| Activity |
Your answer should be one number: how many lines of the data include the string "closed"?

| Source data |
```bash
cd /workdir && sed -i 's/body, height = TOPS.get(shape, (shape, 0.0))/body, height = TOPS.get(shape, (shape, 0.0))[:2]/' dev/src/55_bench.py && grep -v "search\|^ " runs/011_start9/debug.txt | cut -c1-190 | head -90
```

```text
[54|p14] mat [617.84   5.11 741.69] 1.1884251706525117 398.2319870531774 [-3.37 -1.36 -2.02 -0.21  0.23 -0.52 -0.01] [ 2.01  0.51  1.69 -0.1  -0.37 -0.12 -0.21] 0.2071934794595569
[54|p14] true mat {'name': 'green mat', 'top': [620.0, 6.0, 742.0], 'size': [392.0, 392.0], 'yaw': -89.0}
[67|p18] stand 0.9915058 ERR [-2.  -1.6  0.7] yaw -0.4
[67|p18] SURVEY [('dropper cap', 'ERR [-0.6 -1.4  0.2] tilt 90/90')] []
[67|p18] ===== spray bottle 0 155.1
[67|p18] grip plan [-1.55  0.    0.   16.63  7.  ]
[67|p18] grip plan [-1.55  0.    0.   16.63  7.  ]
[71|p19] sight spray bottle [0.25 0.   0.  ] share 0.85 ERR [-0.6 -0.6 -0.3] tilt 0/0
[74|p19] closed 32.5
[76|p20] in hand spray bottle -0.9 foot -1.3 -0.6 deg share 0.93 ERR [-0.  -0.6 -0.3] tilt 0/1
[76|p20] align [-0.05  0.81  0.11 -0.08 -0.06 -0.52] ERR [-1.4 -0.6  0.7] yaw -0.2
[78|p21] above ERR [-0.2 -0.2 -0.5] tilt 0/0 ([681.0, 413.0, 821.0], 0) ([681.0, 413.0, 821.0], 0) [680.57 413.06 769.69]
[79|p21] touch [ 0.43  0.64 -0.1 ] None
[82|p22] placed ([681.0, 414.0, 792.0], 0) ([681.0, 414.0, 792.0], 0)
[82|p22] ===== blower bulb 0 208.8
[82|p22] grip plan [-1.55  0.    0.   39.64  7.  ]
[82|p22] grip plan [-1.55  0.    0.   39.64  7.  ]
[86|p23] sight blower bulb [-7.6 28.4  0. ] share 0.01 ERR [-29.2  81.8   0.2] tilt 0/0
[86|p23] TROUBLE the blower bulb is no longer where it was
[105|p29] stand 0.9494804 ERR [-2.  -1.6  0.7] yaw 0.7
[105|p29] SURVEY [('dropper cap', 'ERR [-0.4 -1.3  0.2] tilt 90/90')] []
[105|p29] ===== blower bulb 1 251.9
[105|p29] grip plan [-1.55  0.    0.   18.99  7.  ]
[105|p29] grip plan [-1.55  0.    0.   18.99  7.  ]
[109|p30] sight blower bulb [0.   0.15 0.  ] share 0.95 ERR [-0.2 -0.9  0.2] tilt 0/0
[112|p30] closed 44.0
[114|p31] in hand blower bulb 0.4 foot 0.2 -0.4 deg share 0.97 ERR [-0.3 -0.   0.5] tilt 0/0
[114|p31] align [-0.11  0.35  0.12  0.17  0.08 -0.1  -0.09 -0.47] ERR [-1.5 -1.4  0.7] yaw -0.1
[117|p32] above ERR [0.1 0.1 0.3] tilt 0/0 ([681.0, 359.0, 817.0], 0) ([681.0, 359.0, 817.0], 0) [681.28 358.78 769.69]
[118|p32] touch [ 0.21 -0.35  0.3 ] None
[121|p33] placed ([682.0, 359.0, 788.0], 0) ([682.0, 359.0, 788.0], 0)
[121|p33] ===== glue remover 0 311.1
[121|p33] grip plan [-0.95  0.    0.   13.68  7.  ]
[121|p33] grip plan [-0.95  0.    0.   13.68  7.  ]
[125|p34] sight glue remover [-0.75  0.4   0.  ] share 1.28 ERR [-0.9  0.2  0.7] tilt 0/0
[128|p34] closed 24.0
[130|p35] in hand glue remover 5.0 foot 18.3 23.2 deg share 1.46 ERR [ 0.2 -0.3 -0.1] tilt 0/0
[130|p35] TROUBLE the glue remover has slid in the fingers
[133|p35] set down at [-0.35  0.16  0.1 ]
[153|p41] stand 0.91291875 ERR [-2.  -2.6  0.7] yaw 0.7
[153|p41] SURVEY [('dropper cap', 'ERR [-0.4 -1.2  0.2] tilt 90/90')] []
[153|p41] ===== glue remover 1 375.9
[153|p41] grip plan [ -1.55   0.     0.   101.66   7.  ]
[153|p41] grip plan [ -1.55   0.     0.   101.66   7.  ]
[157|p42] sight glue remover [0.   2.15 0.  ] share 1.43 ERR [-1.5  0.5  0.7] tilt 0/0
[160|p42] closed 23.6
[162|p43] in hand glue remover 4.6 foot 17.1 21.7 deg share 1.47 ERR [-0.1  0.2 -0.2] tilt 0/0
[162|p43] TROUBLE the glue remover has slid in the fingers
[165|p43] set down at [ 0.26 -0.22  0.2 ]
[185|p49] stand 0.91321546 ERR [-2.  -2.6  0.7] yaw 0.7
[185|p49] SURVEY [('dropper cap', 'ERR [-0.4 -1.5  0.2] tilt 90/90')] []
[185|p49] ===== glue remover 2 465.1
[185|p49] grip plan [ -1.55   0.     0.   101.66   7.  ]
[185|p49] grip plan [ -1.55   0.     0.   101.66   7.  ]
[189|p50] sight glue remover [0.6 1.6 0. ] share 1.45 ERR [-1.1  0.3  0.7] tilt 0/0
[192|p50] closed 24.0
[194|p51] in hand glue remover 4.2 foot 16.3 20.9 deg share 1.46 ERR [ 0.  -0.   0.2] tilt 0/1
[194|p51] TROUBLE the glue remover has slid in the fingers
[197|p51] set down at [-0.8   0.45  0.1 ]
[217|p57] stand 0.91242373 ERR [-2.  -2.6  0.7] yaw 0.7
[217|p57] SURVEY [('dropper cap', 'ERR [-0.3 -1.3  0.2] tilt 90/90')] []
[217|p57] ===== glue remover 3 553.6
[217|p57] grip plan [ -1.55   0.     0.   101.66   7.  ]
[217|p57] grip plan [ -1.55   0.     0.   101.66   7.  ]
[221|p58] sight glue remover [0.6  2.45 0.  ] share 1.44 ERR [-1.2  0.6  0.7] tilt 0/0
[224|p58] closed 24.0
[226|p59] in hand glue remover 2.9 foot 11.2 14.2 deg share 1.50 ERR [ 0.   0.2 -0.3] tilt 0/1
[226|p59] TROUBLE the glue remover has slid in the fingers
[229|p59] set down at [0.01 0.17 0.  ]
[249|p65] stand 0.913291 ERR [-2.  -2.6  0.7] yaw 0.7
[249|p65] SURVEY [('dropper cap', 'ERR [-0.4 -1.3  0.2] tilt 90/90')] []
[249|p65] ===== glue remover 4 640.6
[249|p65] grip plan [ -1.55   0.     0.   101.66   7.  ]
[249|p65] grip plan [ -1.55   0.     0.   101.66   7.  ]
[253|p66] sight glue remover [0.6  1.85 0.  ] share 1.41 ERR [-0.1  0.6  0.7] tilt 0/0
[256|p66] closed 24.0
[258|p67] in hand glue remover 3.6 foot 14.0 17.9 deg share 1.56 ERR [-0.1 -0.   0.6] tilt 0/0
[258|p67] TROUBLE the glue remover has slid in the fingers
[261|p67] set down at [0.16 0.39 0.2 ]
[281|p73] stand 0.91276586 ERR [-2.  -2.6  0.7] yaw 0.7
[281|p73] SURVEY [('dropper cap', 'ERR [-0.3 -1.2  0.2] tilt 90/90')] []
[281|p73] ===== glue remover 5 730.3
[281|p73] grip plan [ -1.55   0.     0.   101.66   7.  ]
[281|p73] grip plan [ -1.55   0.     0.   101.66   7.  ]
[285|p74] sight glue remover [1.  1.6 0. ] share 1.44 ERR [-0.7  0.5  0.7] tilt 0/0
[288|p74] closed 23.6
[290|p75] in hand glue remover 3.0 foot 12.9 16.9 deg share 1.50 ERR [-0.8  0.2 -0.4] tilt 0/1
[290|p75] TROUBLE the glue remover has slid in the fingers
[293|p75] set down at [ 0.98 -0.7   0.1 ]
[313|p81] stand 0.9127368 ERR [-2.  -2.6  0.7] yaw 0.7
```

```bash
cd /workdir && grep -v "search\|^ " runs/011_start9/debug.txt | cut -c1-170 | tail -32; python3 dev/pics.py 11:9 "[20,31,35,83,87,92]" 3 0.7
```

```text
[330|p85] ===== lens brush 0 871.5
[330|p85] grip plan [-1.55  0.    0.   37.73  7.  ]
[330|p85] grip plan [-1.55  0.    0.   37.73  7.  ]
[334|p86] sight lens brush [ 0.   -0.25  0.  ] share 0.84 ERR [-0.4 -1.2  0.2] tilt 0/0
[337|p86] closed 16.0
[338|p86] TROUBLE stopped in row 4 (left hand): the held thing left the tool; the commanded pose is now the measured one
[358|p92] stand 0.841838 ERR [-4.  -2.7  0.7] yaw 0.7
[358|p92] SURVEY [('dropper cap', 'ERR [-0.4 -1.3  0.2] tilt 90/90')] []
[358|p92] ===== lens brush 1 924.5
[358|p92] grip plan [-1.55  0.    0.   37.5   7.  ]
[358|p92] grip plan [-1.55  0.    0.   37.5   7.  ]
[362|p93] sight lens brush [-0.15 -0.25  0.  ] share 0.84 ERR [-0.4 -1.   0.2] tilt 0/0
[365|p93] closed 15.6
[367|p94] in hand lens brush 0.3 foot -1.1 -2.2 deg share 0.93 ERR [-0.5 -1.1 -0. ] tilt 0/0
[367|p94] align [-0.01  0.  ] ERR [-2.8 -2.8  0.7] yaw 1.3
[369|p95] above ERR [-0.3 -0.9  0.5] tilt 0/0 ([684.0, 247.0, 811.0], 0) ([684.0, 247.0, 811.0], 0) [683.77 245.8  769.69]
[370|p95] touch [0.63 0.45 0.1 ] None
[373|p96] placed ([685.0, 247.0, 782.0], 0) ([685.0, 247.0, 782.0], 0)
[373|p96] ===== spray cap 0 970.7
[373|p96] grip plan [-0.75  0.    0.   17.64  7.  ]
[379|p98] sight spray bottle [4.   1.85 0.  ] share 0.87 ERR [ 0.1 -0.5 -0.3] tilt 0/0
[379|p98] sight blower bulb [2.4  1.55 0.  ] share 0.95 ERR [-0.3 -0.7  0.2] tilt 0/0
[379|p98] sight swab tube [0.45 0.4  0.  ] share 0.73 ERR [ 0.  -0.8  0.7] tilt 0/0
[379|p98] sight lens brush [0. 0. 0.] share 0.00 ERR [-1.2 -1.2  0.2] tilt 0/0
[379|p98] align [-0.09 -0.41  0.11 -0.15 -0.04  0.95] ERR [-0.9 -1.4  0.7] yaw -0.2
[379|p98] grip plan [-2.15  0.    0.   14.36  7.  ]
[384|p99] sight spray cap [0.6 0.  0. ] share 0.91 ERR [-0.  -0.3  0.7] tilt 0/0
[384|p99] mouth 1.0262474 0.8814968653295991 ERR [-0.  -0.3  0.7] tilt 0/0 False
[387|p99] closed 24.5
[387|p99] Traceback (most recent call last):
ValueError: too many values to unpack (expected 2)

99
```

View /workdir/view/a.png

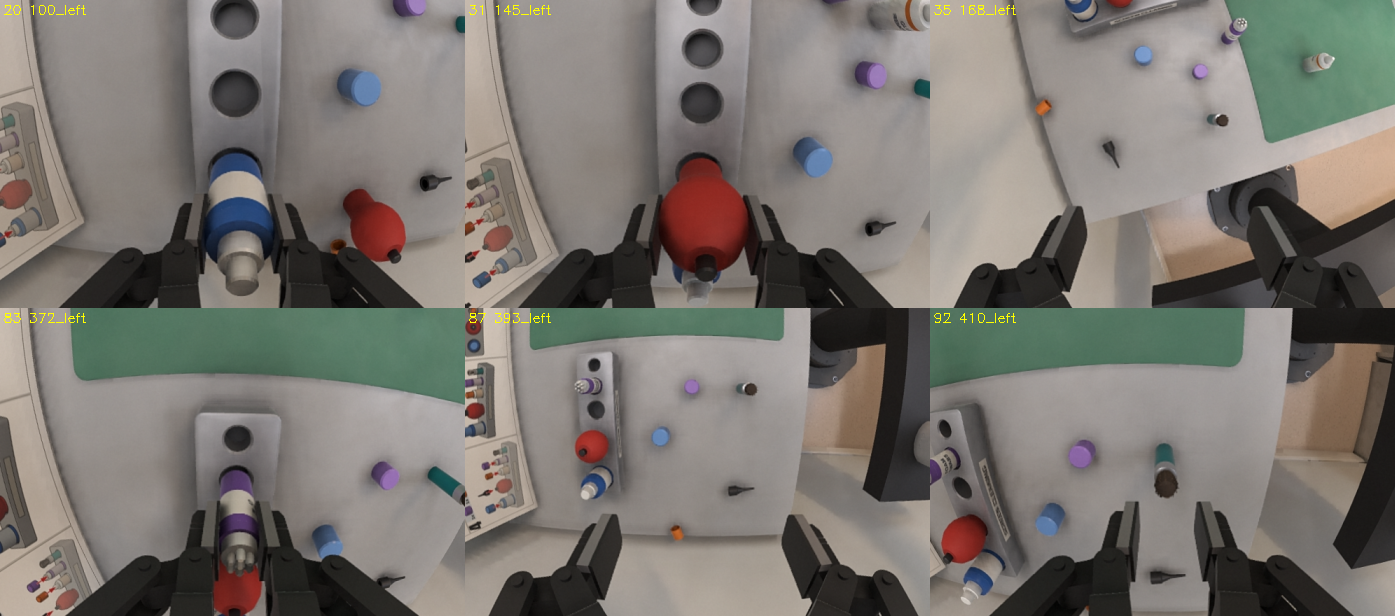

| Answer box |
11